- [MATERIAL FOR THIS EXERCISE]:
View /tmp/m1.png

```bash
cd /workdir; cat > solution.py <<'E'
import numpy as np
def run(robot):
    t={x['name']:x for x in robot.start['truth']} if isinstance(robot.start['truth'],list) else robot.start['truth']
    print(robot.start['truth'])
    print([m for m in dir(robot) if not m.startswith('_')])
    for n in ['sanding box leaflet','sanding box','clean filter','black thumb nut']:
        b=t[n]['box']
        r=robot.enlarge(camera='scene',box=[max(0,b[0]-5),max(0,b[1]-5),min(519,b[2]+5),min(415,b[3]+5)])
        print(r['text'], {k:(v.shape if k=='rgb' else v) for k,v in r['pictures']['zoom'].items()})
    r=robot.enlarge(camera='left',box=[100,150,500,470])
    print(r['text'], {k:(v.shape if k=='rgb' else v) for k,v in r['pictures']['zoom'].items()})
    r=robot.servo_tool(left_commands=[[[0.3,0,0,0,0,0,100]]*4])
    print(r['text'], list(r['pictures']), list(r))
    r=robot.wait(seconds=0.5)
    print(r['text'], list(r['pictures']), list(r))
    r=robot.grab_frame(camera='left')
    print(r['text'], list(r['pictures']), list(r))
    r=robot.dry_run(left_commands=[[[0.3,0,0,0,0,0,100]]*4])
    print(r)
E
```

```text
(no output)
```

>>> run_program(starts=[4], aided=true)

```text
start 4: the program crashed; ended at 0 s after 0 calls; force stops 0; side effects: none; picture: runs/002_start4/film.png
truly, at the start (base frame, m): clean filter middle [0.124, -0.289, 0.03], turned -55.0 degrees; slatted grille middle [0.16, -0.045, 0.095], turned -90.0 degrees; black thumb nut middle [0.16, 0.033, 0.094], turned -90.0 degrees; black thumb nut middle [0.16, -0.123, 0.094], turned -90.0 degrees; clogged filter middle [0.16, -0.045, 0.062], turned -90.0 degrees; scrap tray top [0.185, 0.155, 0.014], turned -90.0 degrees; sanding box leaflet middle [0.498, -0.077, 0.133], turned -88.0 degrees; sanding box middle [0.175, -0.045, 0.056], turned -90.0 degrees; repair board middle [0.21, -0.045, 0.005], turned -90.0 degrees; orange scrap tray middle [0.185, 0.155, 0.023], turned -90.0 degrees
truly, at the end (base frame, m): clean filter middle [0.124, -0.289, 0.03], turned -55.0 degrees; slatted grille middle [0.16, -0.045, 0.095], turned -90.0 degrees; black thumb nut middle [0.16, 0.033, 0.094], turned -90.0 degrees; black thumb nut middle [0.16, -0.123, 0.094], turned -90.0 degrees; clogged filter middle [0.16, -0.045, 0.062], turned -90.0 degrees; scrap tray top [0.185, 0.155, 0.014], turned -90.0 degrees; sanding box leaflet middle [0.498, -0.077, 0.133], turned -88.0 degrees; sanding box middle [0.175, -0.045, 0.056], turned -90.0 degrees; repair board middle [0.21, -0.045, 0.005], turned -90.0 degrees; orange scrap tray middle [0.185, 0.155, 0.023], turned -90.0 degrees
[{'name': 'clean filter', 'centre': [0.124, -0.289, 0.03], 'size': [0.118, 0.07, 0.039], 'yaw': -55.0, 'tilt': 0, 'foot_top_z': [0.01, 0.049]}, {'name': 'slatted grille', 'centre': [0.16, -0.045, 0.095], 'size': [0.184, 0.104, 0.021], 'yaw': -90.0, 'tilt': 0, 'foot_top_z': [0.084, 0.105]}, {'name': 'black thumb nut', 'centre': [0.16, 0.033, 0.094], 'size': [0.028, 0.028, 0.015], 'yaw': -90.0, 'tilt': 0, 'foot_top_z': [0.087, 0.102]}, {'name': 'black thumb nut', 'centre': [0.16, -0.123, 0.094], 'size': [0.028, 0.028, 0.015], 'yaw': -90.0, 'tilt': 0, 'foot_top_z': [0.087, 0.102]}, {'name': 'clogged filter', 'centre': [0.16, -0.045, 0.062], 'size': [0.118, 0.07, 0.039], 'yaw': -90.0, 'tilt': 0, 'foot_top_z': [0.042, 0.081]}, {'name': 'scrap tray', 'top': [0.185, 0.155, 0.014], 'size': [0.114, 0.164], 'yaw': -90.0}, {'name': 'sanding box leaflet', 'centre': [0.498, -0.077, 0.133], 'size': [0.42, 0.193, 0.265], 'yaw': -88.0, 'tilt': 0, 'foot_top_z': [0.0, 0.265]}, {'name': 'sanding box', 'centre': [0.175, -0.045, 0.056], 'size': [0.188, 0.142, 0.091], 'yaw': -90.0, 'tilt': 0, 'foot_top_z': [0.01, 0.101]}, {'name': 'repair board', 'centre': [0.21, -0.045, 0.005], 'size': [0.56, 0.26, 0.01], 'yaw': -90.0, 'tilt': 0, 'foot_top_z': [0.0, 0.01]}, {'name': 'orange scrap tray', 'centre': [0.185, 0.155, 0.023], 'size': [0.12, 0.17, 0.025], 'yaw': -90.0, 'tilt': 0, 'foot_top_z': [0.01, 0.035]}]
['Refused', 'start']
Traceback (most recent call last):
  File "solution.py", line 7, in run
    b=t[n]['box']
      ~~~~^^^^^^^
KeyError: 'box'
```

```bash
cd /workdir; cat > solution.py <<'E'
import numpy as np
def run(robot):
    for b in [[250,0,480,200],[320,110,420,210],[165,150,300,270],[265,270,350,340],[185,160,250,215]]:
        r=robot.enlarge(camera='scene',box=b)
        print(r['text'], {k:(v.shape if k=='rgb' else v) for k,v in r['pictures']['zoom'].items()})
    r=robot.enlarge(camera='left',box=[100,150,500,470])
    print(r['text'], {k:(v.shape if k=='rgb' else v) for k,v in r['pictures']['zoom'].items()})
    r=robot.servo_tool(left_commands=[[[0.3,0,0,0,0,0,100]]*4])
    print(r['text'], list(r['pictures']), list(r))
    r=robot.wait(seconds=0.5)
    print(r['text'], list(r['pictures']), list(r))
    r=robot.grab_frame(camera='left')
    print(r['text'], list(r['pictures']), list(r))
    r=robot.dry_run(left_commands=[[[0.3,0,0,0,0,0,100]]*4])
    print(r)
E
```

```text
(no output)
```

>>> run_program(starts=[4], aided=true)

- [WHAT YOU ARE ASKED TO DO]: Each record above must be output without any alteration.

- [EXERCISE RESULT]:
View /tmp/m1.png

```bash
cd /workdir; cat > solution.py <<'E'
import numpy as np
def run(robot):
    t={x['name']:x for x in robot.start['truth']} if isinstance(robot.start['truth'],list) else robot.start['truth']
    print(robot.start['truth'])
    print([m for m in dir(robot) if not m.startswith('_')])
    for n in ['sanding box leaflet','sanding box','clean filter','black thumb nut']:
        b=t[n]['box']
        r=robot.enlarge(camera='scene',box=[max(0,b[0]-5),max(0,b[1]-5),min(519,b[2]+5),min(415,b[3]+5)])
        print(r['text'], {k:(v.shape if k=='rgb' else v) for k,v in r['pictures']['zoom'].items()})
    r=robot.enlarge(camera='left',box=[100,150,500,470])
    print(r['text'], {k:(v.shape if k=='rgb' else v) for k,v in r['pictures']['zoom'].items()})
    r=robot.servo_tool(left_commands=[[[0.3,0,0,0,0,0,100]]*4])
    print(r['text'], list(r['pictures']), list(r))
    r=robot.wait(seconds=0.5)
    print(r['text'], list(r['pictures']), list(r))
    r=robot.grab_frame(camera='left')
    print(r['text'], list(r['pictures']), list(r))
    r=robot.dry_run(left_commands=[[[0.3,0,0,0,0,0,100]]*4])
    print(r)
E
```

```text
(no output)
```

>>> run_program(starts=[4], aided=true)

```text
start 4: the program crashed; ended at 0 s after 0 calls; force stops 0; side effects: none; picture: runs/002_start4/film.png
truly, at the start (base frame, m): clean filter middle [0.124, -0.289, 0.03], turned -55.0 degrees; slatted grille middle [0.16, -0.045, 0.095], turned -90.0 degrees; black thumb nut middle [0.16, 0.033, 0.094], turned -90.0 degrees; black thumb nut middle [0.16, -0.123, 0.094], turned -90.0 degrees; clogged filter middle [0.16, -0.045, 0.062], turned -90.0 degrees; scrap tray top [0.185, 0.155, 0.014], turned -90.0 degrees; sanding box leaflet middle [0.498, -0.077, 0.133], turned -88.0 degrees; sanding box middle [0.175, -0.045, 0.056], turned -90.0 degrees; repair board middle [0.21, -0.045, 0.005], turned -90.0 degrees; orange scrap tray middle [0.185, 0.155, 0.023], turned -90.0 degrees
truly, at the end (base frame, m): clean filter middle [0.124, -0.289, 0.03], turned -55.0 degrees; slatted grille middle [0.16, -0.045, 0.095], turned -90.0 degrees; black thumb nut middle [0.16, 0.033, 0.094], turned -90.0 degrees; black thumb nut middle [0.16, -0.123, 0.094], turned -90.0 degrees; clogged filter middle [0.16, -0.045, 0.062], turned -90.0 degrees; scrap tray top [0.185, 0.155, 0.014], turned -90.0 degrees; sanding box leaflet middle [0.498, -0.077, 0.133], turned -88.0 degrees; sanding box middle [0.175, -0.045, 0.056], turned -90.0 degrees; repair board middle [0.21, -0.045, 0.005], turned -90.0 degrees; orange scrap tray middle [0.185, 0.155, 0.023], turned -90.0 degrees
[{'name': 'clean filter', 'centre': [0.124, -0.289, 0.03], 'size': [0.118, 0.07, 0.039], 'yaw': -55.0, 'tilt': 0, 'foot_top_z': [0.01, 0.049]}, {'name': 'slatted grille', 'centre': [0.16, -0.045, 0.095], 'size': [0.184, 0.104, 0.021], 'yaw': -90.0, 'tilt': 0, 'foot_top_z': [0.084, 0.105]}, {'name': 'black thumb nut', 'centre': [0.16, 0.033, 0.094], 'size': [0.028, 0.028, 0.015], 'yaw': -90.0, 'tilt': 0, 'foot_top_z': [0.087, 0.102]}, {'name': 'black thumb nut', 'centre': [0.16, -0.123, 0.094], 'size': [0.028, 0.028, 0.015], 'yaw': -90.0, 'tilt': 0, 'foot_top_z': [0.087, 0.102]}, {'name': 'clogged filter', 'centre': [0.16, -0.045, 0.062], 'size': [0.118, 0.07, 0.039], 'yaw': -90.0, 'tilt': 0, 'foot_top_z': [0.042, 0.081]}, {'name': 'scrap tray', 'top': [0.185, 0.155, 0.014], 'size': [0.114, 0.164], 'yaw': -90.0}, {'name': 'sanding box leaflet', 'centre': [0.498, -0.077, 0.133], 'size': [0.42, 0.193, 0.265], 'yaw': -88.0, 'tilt': 0, 'foot_top_z': [0.0, 0.265]}, {'name': 'sanding box', 'centre': [0.175, -0.045, 0.056], 'size': [0.188, 0.142, 0.091], 'yaw': -90.0, 'tilt': 0, 'foot_top_z': [0.01, 0.101]}, {'name': 'repair board', 'centre': [0.21, -0.045, 0.005], 'size': [0.56, 0.26, 0.01], 'yaw': -90.0, 'tilt': 0, 'foot_top_z': [0.0, 0.01]}, {'name': 'orange scrap tray', 'centre': [0.185, 0.155, 0.023], 'size': [0.12, 0.17, 0.025], 'yaw': -90.0, 'tilt': 0, 'foot_top_z': [0.01, 0.035]}]
['Refused', 'start']
Traceback (most recent call last):
  File "solution.py", line 7, in run
    b=t[n]['box']
      ~~~~^^^^^^^
KeyError: 'box'
```

```bash
cd /workdir; cat > solution.py <<'E'
import numpy as np
def run(robot):
    for b in [[250,0,480,200],[320,110,420,210],[165,150,300,270],[265,270,350,340],[185,160,250,215]]:
        r=robot.enlarge(camera='scene',box=b)
        print(r['text'], {k:(v.shape if k=='rgb' else v) for k,v in r['pictures']['zoom'].items()})
    r=robot.enlarge(camera='left',box=[100,150,500,470])
    print(r['text'], {k:(v.shape if k=='rgb' else v) for k,v in r['pictures']['zoom'].items()})
    r=robot.servo_tool(left_commands=[[[0.3,0,0,0,0,0,100]]*4])
    print(r['text'], list(r['pictures']), list(r))
    r=robot.wait(seconds=0.5)
    print(r['text'], list(r['pictures']), list(r))
    r=robot.grab_frame(camera='left')
    print(r['text'], list(r['pictures']), list(r))
    r=robot.dry_run(left_commands=[[[0.3,0,0,0,0,0,100]]*4])
    print(r)
E
```

```text
(no output)
```

>>> run_program(starts=[4], aided=true)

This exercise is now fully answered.